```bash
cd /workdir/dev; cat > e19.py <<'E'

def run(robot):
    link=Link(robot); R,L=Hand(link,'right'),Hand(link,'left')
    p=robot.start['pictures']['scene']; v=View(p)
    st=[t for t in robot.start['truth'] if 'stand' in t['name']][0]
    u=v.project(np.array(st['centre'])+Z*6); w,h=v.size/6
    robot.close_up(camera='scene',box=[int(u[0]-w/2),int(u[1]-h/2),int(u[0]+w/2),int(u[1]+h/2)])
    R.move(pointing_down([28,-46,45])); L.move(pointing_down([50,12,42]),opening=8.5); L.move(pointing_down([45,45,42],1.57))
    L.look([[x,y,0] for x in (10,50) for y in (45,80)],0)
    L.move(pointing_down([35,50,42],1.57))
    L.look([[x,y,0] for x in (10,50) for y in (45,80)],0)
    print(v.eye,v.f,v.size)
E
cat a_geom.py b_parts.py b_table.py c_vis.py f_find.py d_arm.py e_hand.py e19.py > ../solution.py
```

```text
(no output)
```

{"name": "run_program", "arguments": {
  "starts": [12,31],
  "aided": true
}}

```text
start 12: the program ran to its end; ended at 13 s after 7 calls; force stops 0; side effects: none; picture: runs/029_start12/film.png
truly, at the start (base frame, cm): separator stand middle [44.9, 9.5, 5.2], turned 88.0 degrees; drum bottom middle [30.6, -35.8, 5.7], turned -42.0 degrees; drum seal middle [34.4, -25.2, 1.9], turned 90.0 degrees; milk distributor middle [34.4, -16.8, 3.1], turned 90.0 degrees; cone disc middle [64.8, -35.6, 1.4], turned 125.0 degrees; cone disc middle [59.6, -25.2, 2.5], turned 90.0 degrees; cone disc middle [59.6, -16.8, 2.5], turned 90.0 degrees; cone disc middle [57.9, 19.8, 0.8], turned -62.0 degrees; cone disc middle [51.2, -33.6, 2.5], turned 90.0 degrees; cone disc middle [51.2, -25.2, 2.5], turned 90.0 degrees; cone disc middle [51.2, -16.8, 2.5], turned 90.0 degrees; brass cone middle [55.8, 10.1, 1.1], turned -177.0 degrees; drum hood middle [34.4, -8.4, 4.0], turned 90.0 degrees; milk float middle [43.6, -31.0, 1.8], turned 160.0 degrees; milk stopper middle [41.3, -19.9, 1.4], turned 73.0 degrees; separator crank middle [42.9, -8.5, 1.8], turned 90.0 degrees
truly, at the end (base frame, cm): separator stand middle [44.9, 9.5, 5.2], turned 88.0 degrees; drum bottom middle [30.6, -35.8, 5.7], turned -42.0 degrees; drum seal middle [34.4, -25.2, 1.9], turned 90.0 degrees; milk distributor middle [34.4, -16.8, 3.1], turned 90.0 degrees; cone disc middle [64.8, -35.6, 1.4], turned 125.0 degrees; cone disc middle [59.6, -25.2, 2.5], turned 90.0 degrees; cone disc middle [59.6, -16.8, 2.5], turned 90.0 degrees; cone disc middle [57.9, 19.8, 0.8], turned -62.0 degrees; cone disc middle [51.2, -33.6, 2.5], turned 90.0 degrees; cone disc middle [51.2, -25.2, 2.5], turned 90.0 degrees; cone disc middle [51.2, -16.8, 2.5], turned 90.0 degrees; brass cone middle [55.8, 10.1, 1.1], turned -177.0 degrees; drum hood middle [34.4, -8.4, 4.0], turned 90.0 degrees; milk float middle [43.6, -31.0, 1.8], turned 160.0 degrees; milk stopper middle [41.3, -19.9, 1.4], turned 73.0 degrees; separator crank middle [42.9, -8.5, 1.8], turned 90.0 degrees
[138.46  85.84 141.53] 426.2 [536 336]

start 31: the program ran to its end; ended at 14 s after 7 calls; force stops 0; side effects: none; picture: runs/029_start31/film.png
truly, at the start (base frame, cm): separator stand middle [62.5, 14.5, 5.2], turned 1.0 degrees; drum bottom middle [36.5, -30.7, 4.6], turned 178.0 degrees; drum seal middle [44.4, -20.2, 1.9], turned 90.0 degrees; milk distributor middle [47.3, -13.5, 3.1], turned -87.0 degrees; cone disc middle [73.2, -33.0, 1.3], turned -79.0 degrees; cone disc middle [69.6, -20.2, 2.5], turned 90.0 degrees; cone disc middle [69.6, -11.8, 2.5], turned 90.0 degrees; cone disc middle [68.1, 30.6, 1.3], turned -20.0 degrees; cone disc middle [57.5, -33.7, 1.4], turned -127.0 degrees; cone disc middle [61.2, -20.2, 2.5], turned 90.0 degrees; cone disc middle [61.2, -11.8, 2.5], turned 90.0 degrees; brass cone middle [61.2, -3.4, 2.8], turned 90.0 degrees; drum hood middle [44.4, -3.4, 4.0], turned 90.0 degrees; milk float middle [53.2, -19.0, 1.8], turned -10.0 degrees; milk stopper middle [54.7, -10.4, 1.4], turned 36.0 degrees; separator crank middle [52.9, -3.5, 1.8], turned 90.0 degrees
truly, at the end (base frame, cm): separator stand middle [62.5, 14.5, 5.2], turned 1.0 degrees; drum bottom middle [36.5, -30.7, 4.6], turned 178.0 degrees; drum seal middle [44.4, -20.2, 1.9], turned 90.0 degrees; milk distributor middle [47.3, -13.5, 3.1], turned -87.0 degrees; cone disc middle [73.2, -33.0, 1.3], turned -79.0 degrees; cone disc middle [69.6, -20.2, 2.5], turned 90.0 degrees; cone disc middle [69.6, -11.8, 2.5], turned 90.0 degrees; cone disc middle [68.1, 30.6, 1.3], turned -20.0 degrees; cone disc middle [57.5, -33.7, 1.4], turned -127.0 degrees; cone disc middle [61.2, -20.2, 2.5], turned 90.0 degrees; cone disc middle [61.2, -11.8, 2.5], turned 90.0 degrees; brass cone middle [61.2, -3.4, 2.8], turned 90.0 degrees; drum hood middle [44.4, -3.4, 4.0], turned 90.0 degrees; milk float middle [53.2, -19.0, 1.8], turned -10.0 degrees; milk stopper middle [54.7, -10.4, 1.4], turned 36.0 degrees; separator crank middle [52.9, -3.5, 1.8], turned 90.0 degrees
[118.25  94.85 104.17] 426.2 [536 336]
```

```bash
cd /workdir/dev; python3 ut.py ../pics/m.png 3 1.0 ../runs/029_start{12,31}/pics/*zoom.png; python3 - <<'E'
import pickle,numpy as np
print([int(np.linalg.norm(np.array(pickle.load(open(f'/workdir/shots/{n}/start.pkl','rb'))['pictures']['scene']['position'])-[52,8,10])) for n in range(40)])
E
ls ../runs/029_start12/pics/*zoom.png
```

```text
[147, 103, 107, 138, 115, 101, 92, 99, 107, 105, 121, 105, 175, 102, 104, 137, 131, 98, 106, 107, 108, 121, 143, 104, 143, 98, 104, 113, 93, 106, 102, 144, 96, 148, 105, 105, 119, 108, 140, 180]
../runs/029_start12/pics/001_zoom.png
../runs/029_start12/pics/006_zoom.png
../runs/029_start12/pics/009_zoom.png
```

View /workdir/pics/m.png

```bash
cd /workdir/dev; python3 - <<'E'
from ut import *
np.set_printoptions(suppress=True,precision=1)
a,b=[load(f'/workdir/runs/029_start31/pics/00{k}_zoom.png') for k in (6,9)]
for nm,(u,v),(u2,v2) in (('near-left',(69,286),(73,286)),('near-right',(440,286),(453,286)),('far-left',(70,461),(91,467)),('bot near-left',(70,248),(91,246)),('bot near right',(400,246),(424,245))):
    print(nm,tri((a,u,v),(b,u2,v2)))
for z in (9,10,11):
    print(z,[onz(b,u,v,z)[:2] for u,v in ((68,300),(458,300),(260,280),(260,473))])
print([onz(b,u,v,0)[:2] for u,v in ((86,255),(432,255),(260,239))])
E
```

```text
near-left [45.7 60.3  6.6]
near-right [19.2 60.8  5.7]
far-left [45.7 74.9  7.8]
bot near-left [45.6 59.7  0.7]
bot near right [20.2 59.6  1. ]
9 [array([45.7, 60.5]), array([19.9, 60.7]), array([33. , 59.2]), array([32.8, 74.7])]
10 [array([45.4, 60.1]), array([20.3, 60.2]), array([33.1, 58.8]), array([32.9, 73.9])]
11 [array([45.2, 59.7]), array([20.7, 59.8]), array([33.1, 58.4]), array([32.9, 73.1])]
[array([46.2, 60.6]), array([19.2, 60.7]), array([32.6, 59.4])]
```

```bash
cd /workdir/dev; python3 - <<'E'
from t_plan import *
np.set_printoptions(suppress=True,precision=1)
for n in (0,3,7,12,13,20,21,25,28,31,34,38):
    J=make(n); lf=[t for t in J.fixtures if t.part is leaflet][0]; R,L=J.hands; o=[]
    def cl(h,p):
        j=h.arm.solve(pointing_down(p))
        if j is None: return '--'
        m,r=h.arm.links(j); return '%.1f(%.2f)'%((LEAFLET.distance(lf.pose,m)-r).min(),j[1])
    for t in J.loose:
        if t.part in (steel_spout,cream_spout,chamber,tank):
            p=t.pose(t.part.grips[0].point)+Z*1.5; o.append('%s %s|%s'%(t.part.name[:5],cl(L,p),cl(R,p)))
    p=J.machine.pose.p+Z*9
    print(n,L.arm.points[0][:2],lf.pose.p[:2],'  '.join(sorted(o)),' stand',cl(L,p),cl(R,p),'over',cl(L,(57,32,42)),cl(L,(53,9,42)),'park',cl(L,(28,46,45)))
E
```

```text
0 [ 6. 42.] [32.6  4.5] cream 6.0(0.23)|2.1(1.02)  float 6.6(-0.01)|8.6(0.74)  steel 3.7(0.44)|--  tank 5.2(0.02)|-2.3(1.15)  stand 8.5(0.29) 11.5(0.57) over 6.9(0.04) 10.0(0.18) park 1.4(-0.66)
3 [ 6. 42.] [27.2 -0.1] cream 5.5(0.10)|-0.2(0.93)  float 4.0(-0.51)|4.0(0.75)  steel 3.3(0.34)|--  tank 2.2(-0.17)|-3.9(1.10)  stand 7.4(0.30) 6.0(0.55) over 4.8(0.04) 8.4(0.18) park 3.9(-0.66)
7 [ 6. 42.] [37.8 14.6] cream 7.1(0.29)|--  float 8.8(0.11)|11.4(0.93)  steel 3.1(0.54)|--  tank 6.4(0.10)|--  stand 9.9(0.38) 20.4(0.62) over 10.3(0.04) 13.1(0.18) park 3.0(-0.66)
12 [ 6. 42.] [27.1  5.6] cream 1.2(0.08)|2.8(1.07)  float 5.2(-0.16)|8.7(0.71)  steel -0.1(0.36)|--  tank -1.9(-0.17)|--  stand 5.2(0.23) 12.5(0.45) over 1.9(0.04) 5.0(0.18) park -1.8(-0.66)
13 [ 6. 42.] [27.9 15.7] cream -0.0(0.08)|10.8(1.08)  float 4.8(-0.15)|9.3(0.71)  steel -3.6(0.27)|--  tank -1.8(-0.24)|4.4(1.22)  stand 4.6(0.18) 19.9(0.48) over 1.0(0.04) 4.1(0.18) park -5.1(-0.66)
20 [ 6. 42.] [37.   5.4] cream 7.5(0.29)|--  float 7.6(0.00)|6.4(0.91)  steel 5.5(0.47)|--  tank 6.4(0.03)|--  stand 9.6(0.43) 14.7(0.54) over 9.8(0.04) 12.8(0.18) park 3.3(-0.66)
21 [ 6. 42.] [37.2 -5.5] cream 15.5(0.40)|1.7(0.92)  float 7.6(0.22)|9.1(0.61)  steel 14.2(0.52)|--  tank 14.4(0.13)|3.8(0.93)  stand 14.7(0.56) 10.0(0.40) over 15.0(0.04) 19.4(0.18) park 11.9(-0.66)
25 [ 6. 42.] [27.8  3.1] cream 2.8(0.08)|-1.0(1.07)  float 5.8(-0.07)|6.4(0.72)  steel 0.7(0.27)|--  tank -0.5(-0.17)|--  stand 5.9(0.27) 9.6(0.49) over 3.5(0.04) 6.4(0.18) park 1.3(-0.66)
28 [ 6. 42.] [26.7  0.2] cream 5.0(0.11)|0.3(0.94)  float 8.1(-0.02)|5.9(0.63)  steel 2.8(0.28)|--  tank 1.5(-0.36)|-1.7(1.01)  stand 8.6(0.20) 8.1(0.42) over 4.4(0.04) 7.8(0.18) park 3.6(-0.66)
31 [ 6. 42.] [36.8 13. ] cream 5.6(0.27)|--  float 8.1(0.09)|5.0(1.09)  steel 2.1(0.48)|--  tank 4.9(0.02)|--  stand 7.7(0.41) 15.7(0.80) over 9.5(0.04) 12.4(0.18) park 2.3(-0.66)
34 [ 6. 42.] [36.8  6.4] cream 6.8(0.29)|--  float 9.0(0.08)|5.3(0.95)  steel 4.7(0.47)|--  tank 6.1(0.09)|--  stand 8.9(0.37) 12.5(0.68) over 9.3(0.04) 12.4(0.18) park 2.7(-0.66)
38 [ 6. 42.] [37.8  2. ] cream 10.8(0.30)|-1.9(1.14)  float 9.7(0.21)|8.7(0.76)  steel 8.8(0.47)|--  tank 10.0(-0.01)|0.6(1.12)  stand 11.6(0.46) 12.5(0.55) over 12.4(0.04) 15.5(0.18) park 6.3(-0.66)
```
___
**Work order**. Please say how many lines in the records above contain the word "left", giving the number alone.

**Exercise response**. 5